The United States deported to a secret destination a stateless person who had served a term of terrorism and which the Government intended to hold indefinitely.

This is Adham A. Hassoun, 58, a son of Palestinian refugees born in Beirut who was living in Florida at the time of his arrest in 2002 (a few months after the attacks of September 11, 2001).

Hassoun was convicted years later, in 2007, accused of providing support for terrorism in places like Bosnia, Chechnya or Kosovo during the 1990s.

During the trial, he was considered an accomplice of Jose Padilla, a US citizen converted to Islam, whom the George W. Bush government (2001-2009) designated and treated as an “enemy combatant” in a high-profile media case.

Hassoun finished serving his sentence in 2017, but the Donald Trump government resisted releasing him and, being a stateless person, was unable to deport him to his country of origin, so he was transferred to an immigration detention centre.
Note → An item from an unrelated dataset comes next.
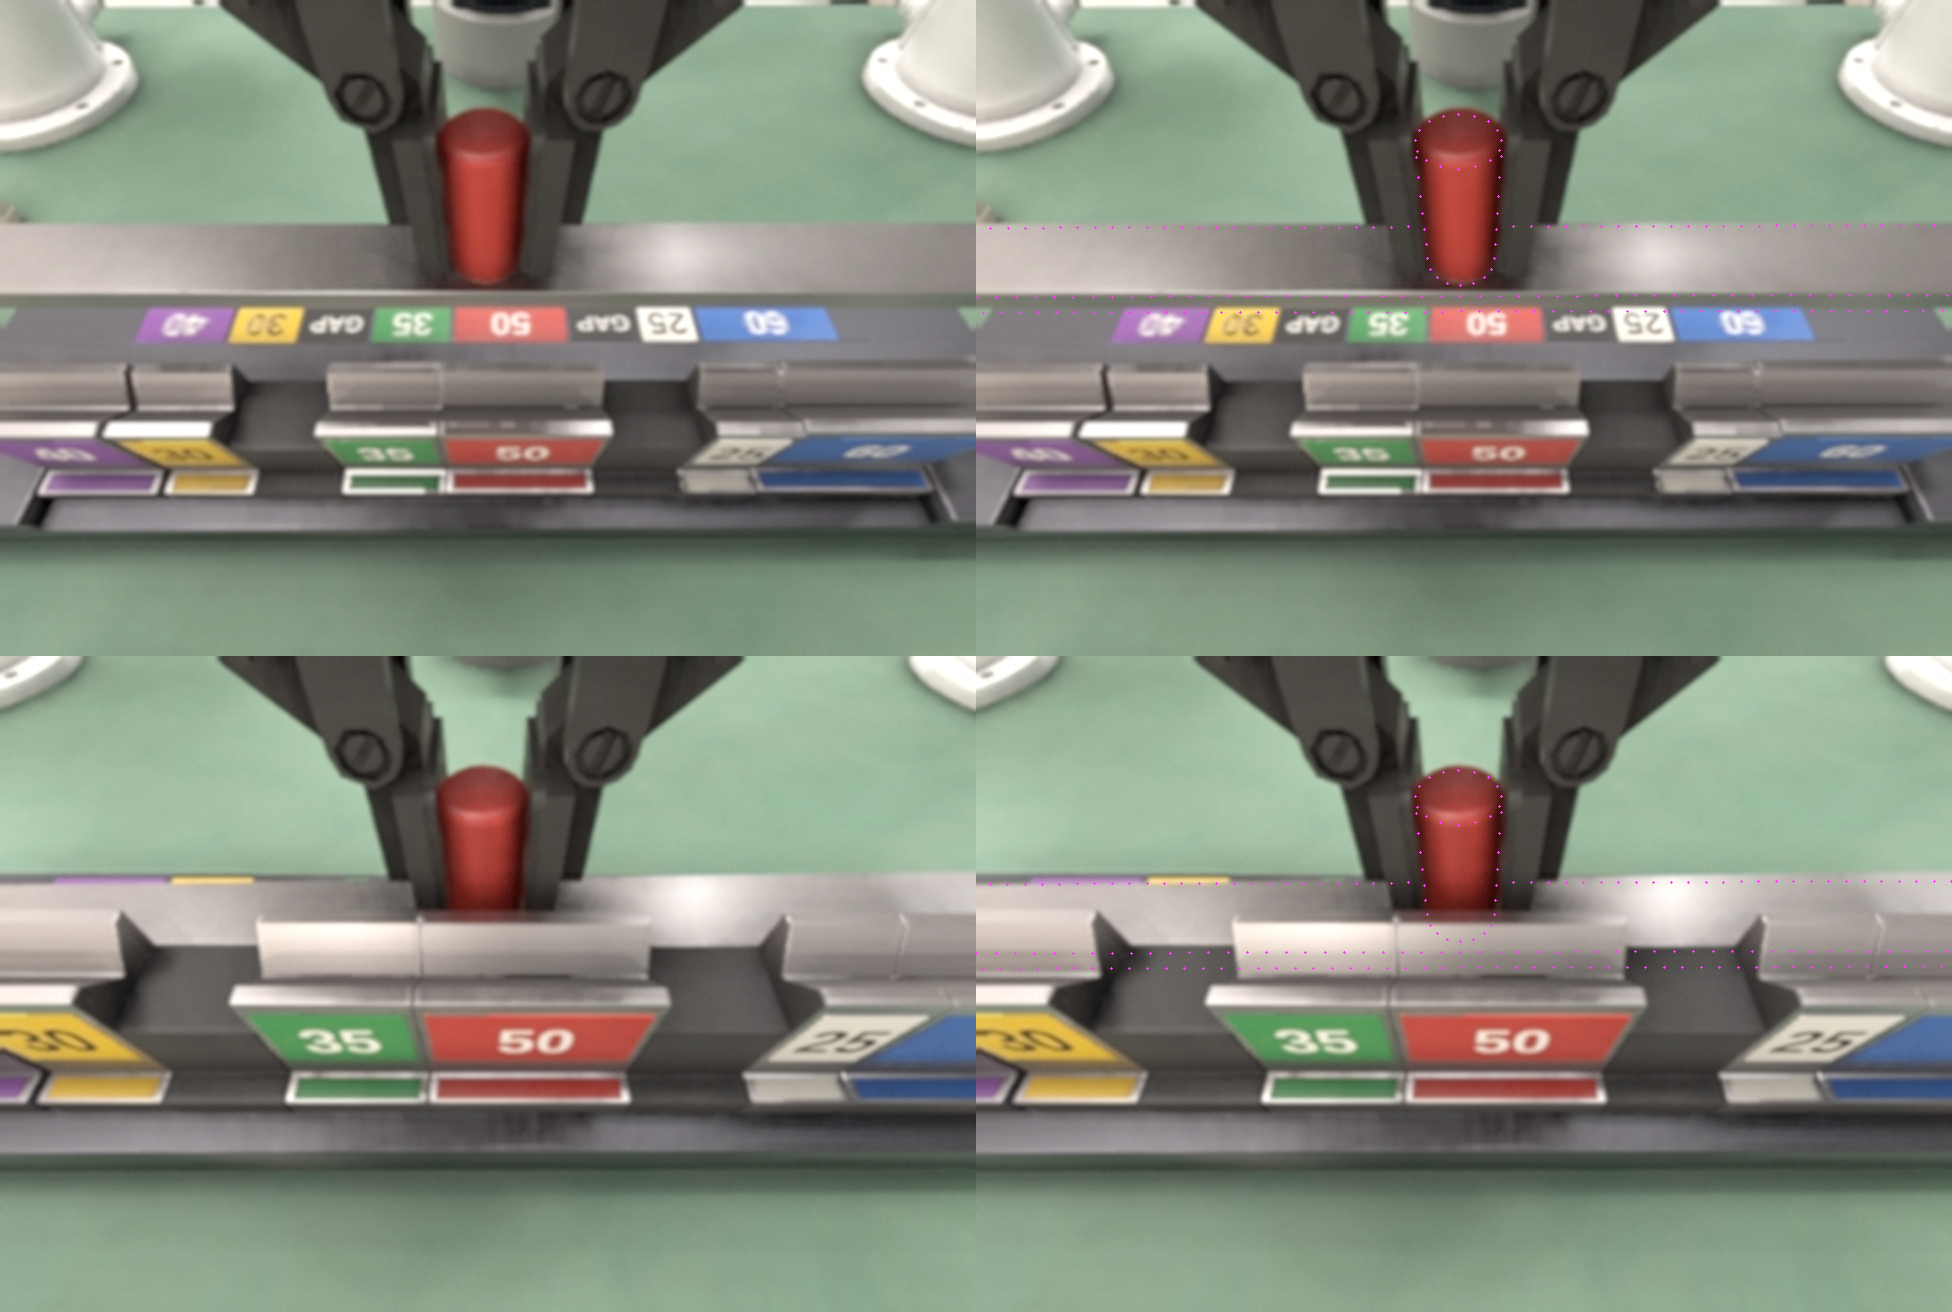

In fact, the Government tried to invoke an unusual law that would allow it to indefinitely detain people with completed sentences as they are considered a threat to national security.

However, a federal judge ordered his release at the end of last month, considering that the government had not proven that Hassoun was a threat.

Although the government planned to wage a legal battle to prevent his release, he also undertook procedures to find a country willing to admit him. Finally, Hassoun was deported on Tuesday to an unknown destination.

“Mr. Hassoun is delighted to finally be free after 17 months of illegal detention and hopes to resume his life,” one of his attorneys, Jonathan Hafetz of the American Civil Liberties Union (ACLU) told The New York Times).